According to these data, we can estimate the nM levels of the alkaloids at C_MAX. Considering a single ayahuasca administration, the mean C_MAX for DMT of the cited studies where C_MAX was measured was (15.8 + 12.14 + 17.44 + 13.97 + 11.8)/5 = 14.23 ng/mL. The molar mass of DMT is 188.274, which results in a 75.58 nM mean maximum plasma concentration. At first this concentration appears to be lower than the required to interact with certain molecular targets, but there is an evidence-based proposed mechanism through which DMT can reach high local concentrations within neurons of the CNS [60,89]. Briefly, this three-step mechanism starts with the crossing of DMT through the blood-brain barrier (BBB) via uptake across the endothelial plasma membrane. To cross the BBB, DMT is actively transported through the endothelial plasma membrane via Mg²⁺ and ATP-dependent uptake [90,91,92]. Although we are not aware of an investigation regarding the precise mechanism by which this accomplished, it is possible that the Organic Cation Transporter (OTC) family of transporters is involved, since it can transport other closely related monoamines, such as serotonin [93].
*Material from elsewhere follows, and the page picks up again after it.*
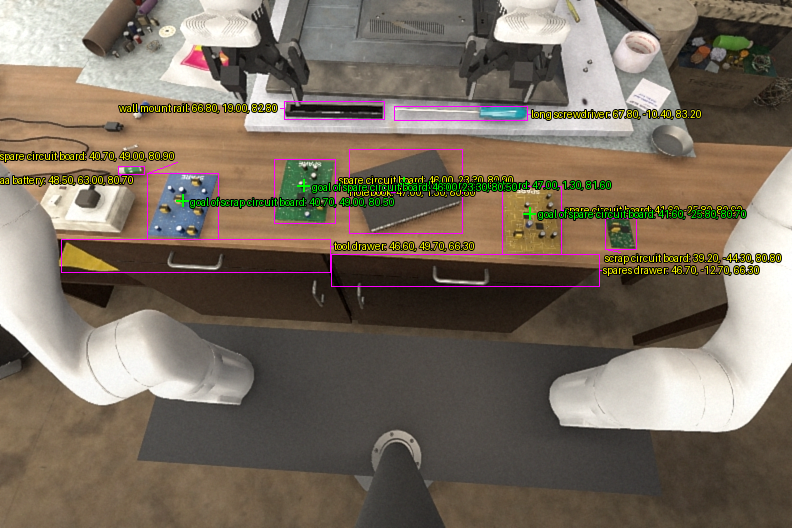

This is corroborated to happen given the results from studies that verified the accumulation of DMT and other tryptamines in the brain after peripheral administration [91,94,95,96]. It has been shown that DMT promptly enters the CNS and is kept there after excretion in urine has stopped (24 hours), being detected up to 7 days after administration [97]. Next, cell-membrane SERT uptakes DMT to inside the neurons, where VMAT2 promotes its sequestration and accumulation within vesicles [89]. Here DMT is protected from MAO degradation and can be stored several days before being released when the correct stimuli are given [97]. The proposed mechanism and investigations that support it are evidence of DMT’s role as an important cellular messenger, since there is a considerable physiological effort and prioritization to transport, accumulate, and store it within the CNS [89]. Furthermore, it shows that DMT must have molecular activity endogenously in a much lower average concentration environment inside the human body, in the absence of exogenous intake [89]. If this molecule is active within this relatively hostile environment to its existence, exogenously administered DMT in tandem with peripheral degradation inhibition provided by MAO-A deactivation from β-carbolines surely augments its concentrations to levels high enough to influence other molecular targets it would otherwise not be capable of influencing. The current evidence for the action of DMT and β-carbolines within these possible targets is discussed with more detail in the next sections.